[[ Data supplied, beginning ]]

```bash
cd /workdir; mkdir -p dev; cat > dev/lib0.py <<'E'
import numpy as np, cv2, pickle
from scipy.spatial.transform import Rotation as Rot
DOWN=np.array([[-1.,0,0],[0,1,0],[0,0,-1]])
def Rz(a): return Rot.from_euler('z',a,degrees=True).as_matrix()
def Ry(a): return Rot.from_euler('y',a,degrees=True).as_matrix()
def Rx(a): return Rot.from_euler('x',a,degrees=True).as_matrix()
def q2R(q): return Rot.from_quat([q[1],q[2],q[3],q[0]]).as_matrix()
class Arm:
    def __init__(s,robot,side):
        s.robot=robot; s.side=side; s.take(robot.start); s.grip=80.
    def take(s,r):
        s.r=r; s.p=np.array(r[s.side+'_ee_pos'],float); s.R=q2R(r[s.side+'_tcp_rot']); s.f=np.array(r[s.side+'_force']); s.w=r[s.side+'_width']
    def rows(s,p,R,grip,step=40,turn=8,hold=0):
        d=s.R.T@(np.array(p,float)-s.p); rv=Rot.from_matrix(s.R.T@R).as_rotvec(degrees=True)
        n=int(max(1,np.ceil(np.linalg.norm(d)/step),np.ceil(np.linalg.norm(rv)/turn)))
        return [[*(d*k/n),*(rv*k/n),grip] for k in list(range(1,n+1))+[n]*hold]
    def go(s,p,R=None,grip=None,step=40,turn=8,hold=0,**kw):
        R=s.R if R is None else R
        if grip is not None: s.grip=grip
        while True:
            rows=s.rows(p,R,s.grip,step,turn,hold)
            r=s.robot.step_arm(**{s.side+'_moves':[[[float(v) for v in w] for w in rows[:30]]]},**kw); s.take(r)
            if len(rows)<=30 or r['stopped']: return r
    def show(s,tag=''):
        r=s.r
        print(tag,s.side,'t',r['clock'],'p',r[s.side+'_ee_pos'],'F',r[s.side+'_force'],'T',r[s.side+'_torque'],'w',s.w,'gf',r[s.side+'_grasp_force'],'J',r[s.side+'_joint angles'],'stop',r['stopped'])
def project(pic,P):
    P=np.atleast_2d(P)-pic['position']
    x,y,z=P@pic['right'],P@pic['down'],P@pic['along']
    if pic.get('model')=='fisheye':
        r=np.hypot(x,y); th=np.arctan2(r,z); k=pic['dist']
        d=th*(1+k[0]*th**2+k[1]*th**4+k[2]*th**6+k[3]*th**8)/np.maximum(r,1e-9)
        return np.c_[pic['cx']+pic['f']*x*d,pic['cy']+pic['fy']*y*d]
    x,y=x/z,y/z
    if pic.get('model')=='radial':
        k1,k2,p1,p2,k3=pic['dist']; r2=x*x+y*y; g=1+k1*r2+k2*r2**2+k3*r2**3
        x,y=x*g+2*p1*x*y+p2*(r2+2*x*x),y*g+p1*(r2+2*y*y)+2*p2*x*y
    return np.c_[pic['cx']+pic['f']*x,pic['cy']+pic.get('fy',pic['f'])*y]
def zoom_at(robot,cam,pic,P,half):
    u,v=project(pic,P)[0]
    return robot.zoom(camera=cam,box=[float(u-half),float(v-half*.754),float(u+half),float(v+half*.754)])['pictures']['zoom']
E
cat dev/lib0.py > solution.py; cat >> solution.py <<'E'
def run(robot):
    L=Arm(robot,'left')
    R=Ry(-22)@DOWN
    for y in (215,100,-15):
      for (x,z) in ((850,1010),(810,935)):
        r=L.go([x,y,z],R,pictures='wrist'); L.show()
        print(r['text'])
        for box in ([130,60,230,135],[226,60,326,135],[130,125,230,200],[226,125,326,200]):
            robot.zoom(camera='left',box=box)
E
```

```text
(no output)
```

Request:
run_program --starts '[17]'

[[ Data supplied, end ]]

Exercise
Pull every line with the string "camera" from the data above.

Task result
    return robot.zoom(camera=cam,box=[float(u-half),float(v-half*.754),float(u+half),float(v+half*.754)])['pictures']['zoom']
            robot.zoom(camera='left',box=box)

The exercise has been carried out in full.